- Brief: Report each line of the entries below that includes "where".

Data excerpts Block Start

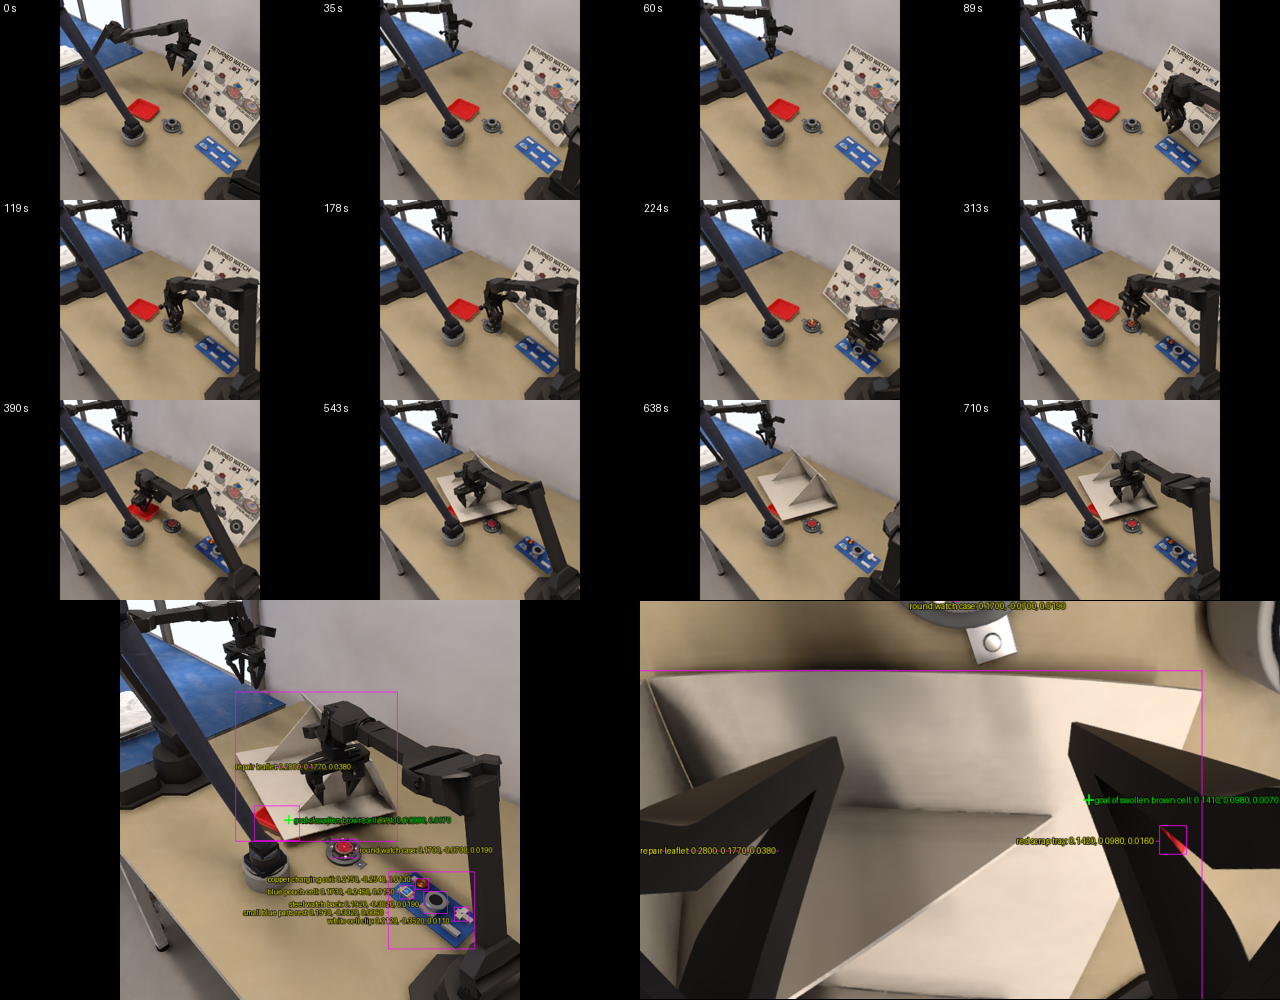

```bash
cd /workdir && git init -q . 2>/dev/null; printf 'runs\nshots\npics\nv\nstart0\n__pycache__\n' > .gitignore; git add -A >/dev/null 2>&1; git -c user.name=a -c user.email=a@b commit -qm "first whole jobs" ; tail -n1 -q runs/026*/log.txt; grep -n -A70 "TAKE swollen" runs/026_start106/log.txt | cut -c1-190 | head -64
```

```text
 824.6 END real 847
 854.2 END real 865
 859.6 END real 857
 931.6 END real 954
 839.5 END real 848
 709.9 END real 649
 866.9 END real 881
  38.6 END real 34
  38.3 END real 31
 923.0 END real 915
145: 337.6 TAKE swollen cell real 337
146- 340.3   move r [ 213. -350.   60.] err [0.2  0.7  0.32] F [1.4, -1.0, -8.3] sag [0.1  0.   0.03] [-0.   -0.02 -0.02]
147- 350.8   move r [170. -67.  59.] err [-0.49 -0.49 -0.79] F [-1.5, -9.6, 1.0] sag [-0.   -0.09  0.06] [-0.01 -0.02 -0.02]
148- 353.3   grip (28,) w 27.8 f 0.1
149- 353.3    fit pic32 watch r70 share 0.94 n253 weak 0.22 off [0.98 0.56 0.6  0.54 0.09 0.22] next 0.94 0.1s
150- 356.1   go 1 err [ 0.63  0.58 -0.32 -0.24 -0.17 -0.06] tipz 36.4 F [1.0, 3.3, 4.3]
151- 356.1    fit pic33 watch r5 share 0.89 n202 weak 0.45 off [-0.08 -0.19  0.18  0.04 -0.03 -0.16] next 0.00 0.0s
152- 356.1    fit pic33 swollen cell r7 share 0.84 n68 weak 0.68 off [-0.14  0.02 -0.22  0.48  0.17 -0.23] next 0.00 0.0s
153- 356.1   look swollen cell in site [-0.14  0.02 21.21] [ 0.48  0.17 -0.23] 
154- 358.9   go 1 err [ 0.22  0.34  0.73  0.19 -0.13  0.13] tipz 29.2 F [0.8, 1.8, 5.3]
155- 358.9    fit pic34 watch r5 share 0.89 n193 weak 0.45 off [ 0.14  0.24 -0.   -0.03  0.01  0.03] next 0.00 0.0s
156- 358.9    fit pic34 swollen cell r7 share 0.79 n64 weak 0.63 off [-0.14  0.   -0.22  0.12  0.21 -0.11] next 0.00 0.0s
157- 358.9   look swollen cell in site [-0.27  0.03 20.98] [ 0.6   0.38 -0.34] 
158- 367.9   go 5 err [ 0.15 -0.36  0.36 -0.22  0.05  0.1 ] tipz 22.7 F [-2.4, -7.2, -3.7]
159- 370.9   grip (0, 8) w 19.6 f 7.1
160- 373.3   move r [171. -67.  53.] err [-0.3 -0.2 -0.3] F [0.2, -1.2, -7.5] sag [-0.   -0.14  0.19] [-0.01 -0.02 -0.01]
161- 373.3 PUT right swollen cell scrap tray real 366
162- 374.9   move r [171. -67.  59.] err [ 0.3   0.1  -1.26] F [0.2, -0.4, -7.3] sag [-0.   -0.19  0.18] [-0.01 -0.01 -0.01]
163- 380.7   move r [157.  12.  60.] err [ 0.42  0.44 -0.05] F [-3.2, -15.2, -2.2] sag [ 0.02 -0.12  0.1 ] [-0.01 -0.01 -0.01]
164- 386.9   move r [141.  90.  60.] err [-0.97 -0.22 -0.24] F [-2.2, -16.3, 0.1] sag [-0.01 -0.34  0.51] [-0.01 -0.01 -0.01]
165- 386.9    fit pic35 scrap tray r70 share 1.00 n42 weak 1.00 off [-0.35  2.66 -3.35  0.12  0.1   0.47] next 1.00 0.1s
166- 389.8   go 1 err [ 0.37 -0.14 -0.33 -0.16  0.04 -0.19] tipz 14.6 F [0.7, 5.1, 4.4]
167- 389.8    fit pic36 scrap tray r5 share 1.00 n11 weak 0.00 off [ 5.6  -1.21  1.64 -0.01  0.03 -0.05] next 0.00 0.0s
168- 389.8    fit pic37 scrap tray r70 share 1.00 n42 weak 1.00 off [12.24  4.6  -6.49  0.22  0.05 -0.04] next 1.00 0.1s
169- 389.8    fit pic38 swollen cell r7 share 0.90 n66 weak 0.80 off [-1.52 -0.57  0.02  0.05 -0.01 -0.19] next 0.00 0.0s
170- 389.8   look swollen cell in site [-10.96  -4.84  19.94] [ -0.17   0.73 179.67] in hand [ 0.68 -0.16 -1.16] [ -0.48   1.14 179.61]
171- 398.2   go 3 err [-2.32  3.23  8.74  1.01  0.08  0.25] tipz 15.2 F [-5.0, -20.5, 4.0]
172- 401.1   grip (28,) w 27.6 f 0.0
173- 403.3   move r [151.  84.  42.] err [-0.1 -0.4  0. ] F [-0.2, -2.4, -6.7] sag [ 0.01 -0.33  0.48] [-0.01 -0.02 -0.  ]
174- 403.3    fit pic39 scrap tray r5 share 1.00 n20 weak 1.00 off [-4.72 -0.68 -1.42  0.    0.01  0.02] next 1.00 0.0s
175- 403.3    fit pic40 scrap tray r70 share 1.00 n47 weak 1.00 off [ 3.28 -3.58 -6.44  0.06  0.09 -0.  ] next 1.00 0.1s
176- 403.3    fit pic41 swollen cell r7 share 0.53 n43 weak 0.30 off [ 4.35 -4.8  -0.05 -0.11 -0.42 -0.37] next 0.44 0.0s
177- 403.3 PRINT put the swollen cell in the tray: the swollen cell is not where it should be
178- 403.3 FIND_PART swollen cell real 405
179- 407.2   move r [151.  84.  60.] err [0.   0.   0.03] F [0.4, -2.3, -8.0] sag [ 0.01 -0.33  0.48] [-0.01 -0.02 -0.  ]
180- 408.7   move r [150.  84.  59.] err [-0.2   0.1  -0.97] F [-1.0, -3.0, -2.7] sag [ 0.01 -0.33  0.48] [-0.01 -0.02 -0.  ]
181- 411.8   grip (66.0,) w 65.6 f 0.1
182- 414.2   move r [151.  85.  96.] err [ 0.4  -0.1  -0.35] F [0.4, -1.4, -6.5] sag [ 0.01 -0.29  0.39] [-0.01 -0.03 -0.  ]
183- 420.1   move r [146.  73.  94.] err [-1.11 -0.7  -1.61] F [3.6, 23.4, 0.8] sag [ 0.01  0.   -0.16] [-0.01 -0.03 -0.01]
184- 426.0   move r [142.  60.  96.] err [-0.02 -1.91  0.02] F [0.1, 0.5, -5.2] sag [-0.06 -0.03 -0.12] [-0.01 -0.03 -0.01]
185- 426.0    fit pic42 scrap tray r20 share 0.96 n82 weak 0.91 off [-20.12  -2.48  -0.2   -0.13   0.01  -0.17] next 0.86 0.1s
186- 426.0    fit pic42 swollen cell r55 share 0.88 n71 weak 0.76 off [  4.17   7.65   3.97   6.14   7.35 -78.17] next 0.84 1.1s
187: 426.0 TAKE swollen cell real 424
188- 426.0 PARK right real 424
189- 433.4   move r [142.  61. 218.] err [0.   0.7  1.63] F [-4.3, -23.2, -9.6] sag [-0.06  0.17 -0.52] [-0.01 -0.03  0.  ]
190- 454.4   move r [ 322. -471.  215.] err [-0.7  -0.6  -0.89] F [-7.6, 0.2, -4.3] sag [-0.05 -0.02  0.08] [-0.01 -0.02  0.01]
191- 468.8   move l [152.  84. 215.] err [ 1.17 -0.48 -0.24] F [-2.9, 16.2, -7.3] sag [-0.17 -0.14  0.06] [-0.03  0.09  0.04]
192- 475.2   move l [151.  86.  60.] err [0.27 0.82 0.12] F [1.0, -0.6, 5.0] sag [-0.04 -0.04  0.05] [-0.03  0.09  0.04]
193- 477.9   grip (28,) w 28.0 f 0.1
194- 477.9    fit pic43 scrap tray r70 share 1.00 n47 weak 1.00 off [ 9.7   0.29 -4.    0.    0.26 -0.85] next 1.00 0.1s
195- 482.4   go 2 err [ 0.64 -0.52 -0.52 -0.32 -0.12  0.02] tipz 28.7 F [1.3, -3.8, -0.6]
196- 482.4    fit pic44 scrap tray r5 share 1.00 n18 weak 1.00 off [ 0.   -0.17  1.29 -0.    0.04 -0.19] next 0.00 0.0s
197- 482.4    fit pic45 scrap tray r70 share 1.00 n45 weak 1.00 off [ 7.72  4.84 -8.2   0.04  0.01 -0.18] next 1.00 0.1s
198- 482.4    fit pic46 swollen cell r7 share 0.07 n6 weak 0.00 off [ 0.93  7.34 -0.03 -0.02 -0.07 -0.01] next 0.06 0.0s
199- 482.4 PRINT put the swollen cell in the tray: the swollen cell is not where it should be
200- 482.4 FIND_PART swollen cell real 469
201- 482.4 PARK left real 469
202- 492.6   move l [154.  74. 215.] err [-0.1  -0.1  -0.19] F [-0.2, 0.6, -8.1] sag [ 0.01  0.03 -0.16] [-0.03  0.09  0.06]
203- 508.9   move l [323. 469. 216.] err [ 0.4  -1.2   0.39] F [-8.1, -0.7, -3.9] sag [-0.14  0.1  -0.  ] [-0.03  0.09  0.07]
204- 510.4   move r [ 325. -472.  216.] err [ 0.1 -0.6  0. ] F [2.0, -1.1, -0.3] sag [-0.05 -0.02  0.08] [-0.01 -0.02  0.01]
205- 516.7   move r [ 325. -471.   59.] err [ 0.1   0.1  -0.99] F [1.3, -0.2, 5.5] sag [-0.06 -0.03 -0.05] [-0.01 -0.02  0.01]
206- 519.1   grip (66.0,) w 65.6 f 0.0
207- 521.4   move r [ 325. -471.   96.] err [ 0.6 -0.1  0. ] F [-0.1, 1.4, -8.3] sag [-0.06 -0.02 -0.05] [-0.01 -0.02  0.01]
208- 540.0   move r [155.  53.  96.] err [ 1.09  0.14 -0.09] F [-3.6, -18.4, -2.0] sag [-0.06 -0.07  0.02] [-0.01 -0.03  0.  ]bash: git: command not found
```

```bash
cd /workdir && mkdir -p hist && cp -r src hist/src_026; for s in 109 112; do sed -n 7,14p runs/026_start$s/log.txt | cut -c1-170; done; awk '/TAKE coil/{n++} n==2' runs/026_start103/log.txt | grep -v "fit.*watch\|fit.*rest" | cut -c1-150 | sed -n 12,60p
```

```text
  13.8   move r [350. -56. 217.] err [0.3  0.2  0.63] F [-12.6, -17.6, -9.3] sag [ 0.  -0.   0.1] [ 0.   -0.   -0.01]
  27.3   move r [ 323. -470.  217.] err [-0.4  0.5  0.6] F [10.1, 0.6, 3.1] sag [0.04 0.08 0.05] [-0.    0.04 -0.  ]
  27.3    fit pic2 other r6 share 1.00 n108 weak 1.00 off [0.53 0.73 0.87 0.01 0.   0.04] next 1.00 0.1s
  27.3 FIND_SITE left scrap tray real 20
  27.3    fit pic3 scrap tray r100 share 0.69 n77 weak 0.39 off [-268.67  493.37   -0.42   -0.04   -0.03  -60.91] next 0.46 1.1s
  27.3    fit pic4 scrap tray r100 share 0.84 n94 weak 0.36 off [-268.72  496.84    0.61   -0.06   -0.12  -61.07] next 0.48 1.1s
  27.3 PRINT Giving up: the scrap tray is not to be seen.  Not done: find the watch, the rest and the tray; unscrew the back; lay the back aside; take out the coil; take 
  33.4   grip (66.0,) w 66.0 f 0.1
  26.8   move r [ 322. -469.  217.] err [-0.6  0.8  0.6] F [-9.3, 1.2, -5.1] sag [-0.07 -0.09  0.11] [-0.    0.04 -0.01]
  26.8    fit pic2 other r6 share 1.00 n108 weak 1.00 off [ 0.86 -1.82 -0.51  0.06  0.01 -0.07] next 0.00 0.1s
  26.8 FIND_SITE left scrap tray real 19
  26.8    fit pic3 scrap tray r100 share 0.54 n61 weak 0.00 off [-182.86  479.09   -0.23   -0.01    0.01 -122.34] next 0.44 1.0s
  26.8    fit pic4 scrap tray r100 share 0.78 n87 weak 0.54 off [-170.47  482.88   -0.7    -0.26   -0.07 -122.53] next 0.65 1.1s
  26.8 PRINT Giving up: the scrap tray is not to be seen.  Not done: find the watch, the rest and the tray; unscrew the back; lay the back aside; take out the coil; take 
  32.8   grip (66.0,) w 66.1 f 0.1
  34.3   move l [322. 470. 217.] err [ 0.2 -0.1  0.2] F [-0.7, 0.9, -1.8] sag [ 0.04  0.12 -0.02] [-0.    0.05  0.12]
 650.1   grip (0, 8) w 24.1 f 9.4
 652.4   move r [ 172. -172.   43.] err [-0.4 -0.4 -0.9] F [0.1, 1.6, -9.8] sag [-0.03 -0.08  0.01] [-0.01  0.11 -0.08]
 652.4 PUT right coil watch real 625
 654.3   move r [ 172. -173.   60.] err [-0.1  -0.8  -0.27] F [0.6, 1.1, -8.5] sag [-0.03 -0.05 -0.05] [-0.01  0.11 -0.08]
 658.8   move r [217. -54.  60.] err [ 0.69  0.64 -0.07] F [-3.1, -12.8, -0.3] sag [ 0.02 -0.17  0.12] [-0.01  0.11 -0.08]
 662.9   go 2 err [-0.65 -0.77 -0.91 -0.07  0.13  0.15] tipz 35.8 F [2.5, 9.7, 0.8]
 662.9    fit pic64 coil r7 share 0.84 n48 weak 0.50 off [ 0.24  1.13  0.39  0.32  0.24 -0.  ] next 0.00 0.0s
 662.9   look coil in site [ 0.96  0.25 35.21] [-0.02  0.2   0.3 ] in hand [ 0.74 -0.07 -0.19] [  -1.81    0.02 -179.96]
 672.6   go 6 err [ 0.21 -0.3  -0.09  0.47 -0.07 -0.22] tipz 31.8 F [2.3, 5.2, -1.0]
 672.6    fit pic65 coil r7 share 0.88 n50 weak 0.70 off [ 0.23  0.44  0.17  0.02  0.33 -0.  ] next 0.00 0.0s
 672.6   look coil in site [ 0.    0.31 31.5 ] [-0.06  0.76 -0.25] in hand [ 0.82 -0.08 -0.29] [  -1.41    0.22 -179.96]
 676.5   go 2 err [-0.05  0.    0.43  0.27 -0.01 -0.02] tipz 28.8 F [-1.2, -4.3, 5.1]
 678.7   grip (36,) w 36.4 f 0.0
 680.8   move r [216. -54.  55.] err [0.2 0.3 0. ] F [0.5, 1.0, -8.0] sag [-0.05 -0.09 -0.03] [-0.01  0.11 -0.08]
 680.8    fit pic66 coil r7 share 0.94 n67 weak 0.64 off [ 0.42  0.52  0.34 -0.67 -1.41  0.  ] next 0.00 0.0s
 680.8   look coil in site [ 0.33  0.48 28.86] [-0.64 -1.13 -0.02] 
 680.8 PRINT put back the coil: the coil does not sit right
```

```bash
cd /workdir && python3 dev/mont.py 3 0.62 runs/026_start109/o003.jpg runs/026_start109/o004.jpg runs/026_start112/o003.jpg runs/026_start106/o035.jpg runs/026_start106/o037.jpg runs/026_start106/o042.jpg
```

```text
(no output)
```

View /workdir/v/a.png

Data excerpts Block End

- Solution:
177- 403.3 PRINT put the swollen cell in the tray: the swollen cell is not where it should be
199- 482.4 PRINT put the swollen cell in the tray: the swollen cell is not where it should be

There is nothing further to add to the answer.